Rio Earth summit: theatrics, but no big agreements
Proposals set out at the summit's beginning, such as providing universal energy access and doubling renewables by 2030, were left on the cutting-room floor.
The Washington Post
The global environment summit that ended Friday drew nearly 100 world leaders and more than 45,000 other people to Rio de Janeiro, cost tens of millions of dollars, and may produce one lasting legacy: convincing people it's not worth holding global summits.
The U.N. Conference on Sustainable Development, a once-a-decade meeting aimed at reconciling economic and environmental aspirations, produced a nonbinding declaration committing the world's politicians to modest goals.
Proposals set out at the beginning, such as providing universal energy access and doubling renewables by 2030, were left on the cutting-room floor.
"I don't know if they'll ever do this again, and I don't know if we'll need it again," said the Pew Environment Group's director of international policy, Susan Lieberman. She said she was at least pleased that oceans received more attention this year. "It's a 12-ring circus here."
The so-called Rio+20 Earth Summit featured plenty of theatrics, including Greenpeace's unfurling Thursday of an "Arctic Scroll," signed by such luminaries as Paul McCartney and Robert Redford, to be planted on the North Pole seabed to draw attention to global warming. The summit also hosted dozens of serious policy discussions.
Conservation International Vice President Carlos Manuel Rodríguez said he was encouraged that Scandinavian leaders pledged support for systems that would place an economic value on clean waterways, intact forests and other important ecosystems.
Ecuador's secretary of state, Ivonne Baki, who is trying to recruit donors to compensate her nation for protecting its Yasuni National Forest rather than extracting the oil beneath it, said she was pleased more than 500 people came to her presentation.
"It gives an example to the world of a developing country doing something to preserve one of the most biodiverse places in the world, the Amazon," she said.
Companies and countries alike used the gathering, with tens of thousands of attendees, as a moment to make new environmental pledges. Grenada announced its transport and electricity sectors will use only clean-energy sources by 2030; Unilever promised to cut its greenhouse-gas emissions in half by 2020.
Nonetheless, veterans of the international process and some of its newest participants wondered if such negotiations can produce meaningful outcomes.
Manish Bapna, acting president of the World Resources Institute, said the combination of "strong-vested interests" and the need for unanimous approval in the United Nations led to a final agreement that reflects the "lowest common denominator."

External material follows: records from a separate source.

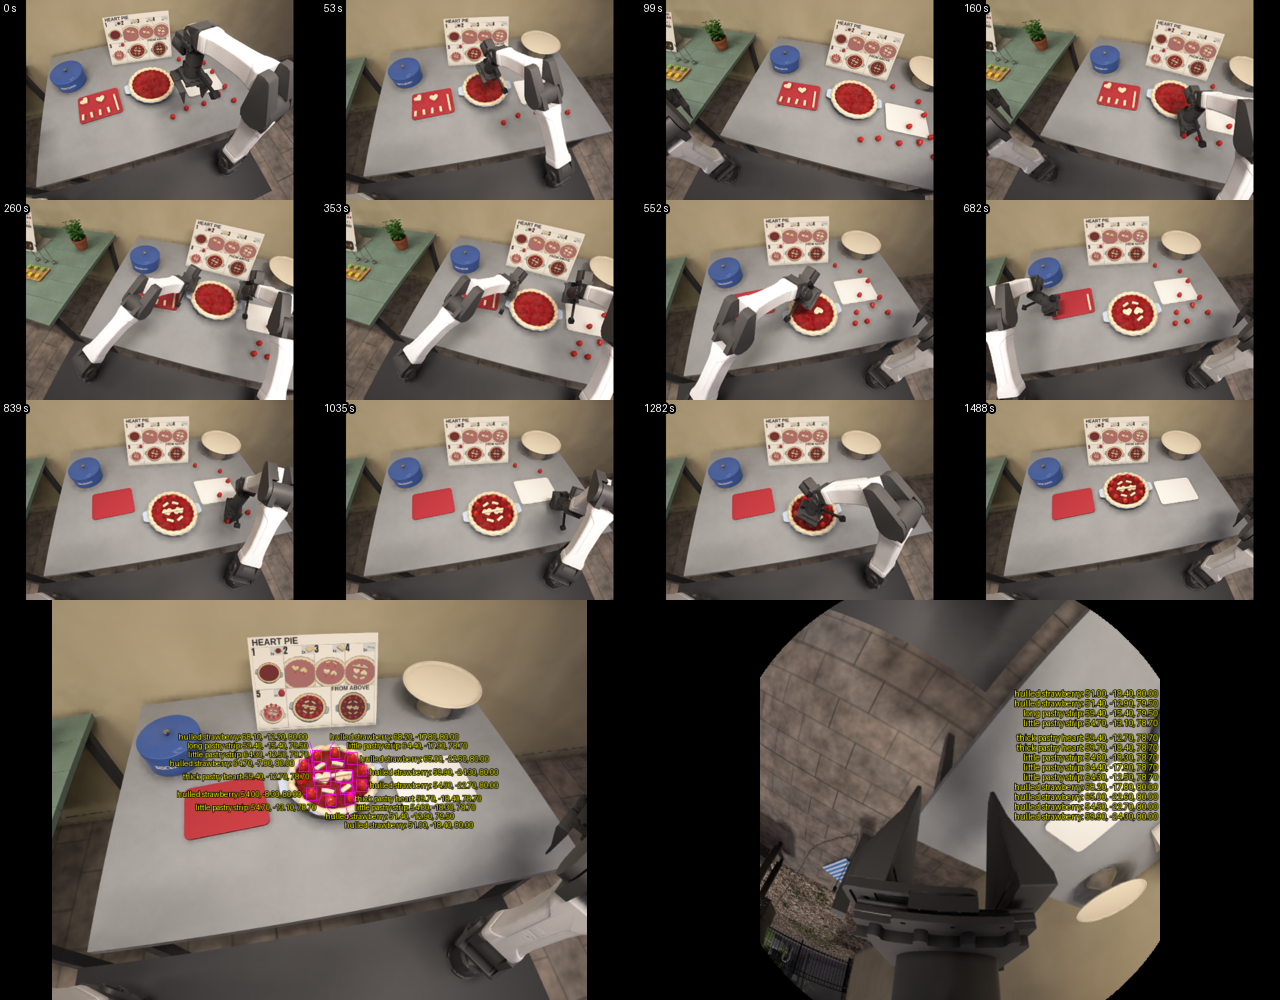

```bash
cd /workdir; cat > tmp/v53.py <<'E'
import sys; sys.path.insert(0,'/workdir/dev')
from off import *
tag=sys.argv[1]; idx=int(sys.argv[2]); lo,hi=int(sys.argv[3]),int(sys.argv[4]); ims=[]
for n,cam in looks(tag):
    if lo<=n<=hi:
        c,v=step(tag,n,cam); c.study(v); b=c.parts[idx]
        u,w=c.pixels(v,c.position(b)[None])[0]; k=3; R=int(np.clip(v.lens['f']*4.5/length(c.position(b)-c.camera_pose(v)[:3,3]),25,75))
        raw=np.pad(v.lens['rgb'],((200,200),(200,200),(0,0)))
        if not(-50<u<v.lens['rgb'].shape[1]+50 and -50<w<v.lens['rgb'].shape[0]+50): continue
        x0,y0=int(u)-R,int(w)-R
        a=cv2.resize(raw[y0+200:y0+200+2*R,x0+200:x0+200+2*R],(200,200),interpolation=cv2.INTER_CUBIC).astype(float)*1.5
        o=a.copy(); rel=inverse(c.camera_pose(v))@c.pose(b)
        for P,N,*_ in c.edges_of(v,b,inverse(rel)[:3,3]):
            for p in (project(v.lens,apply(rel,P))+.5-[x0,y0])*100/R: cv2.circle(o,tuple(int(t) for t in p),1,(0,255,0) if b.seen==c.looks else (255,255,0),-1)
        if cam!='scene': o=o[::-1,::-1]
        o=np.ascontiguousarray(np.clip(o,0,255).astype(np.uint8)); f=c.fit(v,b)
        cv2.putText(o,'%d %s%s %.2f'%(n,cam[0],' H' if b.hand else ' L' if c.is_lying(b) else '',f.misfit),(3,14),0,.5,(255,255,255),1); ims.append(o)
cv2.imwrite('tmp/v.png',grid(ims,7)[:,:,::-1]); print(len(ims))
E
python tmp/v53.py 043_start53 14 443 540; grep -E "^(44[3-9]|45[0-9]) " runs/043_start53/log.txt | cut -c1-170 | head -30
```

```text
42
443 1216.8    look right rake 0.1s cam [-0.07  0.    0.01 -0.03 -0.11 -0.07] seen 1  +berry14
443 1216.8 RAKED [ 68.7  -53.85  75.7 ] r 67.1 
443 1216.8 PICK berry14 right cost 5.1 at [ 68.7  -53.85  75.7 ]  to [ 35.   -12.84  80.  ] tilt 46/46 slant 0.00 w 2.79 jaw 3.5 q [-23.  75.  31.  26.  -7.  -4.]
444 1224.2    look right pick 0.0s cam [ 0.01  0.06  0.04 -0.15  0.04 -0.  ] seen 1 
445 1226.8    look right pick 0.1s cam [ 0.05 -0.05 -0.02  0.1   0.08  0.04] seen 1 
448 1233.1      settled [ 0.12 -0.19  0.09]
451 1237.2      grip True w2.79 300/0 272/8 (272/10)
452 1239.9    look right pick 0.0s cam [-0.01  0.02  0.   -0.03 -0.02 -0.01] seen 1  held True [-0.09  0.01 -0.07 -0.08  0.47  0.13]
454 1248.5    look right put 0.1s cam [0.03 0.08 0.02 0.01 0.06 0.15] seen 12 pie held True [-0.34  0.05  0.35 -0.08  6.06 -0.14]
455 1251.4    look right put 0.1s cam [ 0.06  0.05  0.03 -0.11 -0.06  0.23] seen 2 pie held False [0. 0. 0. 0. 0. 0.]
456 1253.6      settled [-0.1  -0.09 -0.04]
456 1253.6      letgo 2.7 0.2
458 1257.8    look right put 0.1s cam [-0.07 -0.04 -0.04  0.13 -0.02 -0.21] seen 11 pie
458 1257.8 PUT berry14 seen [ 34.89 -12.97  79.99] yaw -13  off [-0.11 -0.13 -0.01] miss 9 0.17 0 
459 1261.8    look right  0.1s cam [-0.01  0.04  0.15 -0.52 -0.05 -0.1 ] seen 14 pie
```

"I think this process is totally broken," wrote Melinda Kimble, the U.N. Foundation's senior vice president, who as a State Department negotiator helped forge the 1997 Kyoto Protocol on global warming. "While we are searching for a new paradigm to advance international cooperation, this meeting is definitely not a model."
Brittany Trilford, 17, a New Zealander who won a contest to attend and represent global youth in an address to the assembled delegates, said she was shocked by the final product.
"This doesn't look very ambitious, and it doesn't look like it will do anything," she said.
Kimble and other experienced negotiators such as Yvo de Boer, who previously oversaw the U.N. Framework Convention on Climate Change, said the summit was hampered by the economic downturn and lack of a shared vision about how the world should tackle its long-term problems. President Obama skipped the meeting, as did British Prime Minister David Cameron and German Chancellor Angela Merkel.
Secretary of State Hillary Rodham Clinton addressed delegates Friday, in Obama's place. She spoke of forging partnerships that would harness "the power of the market" rather than relying solely on governmental action. "It should be said of Rio that people left here thinking, as the late Steve Jobs put it, not just big, but different."